Lord Northam had a chair next to the scullery door and was mopping his face with what looked like a dishcloth as he talked in a loud voice to his wife through the door. ‘Anything?’ he barked at Jared.

‘No. They knocked out the sweep and he and the boy saw nothing. My regrets for my curtness just now, my lord.’ The old man grunted an acceptance of the apology. ‘We need a rota of watchmen on the roof,’ Jared said. ‘I doubt they will try the same trick again, but I cannot rely on them not attempting something even more dangerous next time.’ He moved past the red-faced Viscount and tapped on the door. ‘Guinevere? This is Jared Hunt. Unlock the door please.’

She emerged, soot-smudged, dishevelled and with one arm round the shoulders of a snivelling boy. ‘Run along to Cook, Sammy, and tell her I said you were to have milk and plum cake. My dear, are you all right? The shock and the exertion – ’

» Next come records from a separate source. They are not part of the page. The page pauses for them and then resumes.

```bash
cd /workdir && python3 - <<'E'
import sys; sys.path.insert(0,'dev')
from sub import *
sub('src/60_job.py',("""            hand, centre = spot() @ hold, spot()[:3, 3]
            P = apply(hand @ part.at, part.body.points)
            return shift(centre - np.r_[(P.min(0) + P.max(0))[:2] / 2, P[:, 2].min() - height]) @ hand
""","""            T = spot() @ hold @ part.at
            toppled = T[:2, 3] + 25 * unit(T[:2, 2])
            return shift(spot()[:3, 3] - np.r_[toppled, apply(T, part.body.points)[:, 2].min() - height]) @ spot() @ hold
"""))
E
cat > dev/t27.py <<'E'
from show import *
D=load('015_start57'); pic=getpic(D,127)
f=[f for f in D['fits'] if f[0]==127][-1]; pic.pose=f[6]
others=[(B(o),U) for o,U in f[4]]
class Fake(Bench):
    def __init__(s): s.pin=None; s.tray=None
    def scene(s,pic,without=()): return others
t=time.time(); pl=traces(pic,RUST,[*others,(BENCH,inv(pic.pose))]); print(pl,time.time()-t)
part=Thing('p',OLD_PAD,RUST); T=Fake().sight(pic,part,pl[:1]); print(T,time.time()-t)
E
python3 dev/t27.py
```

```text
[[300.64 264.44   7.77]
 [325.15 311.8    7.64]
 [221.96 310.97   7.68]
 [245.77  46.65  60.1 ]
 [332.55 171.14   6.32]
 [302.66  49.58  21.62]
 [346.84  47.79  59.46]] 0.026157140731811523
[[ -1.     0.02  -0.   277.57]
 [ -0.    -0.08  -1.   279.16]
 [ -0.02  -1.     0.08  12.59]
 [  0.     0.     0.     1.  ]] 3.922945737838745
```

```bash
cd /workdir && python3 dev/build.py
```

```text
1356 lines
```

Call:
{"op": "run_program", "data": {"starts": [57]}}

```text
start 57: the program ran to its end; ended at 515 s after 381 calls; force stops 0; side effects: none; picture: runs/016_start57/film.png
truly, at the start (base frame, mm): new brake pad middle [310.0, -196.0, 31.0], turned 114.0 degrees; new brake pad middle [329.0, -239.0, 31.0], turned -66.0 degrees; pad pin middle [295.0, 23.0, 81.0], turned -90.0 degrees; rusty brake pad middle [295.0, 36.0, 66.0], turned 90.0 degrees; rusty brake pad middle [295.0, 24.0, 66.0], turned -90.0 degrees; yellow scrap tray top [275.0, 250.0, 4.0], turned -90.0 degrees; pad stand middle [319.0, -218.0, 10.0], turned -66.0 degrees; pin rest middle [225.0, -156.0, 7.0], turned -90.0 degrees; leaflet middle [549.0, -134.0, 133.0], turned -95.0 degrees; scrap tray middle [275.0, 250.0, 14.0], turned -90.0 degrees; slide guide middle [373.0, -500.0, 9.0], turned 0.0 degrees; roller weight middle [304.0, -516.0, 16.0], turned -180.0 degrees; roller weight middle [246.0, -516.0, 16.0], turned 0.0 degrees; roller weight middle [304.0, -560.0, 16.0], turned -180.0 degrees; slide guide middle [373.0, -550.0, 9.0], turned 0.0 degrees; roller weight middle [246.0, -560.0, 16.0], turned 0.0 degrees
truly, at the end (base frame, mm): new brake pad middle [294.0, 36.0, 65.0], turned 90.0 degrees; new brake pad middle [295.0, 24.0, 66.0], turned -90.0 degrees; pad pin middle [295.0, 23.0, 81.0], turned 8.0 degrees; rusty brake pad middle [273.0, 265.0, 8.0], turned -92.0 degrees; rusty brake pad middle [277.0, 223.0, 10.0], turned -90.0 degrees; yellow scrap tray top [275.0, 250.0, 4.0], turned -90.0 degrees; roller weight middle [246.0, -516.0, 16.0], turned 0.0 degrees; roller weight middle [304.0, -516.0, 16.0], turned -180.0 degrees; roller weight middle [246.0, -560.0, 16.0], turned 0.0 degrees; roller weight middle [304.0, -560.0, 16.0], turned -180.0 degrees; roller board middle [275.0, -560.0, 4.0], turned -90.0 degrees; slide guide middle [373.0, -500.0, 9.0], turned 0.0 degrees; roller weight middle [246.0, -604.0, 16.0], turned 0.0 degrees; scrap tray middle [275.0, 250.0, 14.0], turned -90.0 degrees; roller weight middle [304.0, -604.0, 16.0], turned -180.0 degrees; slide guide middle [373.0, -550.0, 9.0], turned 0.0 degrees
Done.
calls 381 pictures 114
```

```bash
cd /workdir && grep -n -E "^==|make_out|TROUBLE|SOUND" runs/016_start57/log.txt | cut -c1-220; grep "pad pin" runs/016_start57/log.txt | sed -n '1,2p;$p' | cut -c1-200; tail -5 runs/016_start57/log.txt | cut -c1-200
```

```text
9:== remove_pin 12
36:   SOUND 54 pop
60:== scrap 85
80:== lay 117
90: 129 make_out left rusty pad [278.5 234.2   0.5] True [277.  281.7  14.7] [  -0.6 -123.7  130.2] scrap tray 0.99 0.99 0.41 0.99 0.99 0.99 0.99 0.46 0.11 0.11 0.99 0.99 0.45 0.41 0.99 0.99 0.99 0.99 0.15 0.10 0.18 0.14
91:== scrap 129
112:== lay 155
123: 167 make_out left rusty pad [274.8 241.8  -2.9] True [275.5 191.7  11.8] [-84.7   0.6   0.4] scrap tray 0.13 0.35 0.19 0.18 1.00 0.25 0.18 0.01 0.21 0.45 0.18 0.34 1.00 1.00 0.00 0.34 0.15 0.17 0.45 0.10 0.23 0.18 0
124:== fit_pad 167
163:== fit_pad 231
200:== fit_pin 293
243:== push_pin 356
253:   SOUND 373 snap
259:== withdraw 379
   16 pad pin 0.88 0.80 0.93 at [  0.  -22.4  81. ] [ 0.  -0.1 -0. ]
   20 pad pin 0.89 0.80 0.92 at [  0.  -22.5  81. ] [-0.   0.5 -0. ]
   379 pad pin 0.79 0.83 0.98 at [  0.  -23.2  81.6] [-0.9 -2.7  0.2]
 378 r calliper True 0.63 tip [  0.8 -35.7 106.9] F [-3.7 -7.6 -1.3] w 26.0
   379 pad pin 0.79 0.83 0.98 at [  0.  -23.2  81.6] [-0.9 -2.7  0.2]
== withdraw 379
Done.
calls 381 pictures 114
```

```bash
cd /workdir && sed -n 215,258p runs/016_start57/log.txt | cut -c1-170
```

‘It is not I who sustained the shock, Guinnie, my love. Are you certain you are not hurt?’ The Viscount was patting his wife’s hand as he studied her face.

‘Quite certain. That is entirely thanks to Mr Hunt who threw me very neatly behind the sofa.’

Jared left them to their mutual reassurance and climbed back to the sitting room to survey the damage, dragging his mind away from the all-too vivid memory of just how Lady Northam had felt under him after that neat throw. There had been a faint question in his mind right from the moment the explosion occurred, but securing the house had not allowed him to ponder it. Now he stood in the middle of the room and studied the charred hole in the hearthrug. Strange. Very strange indeed.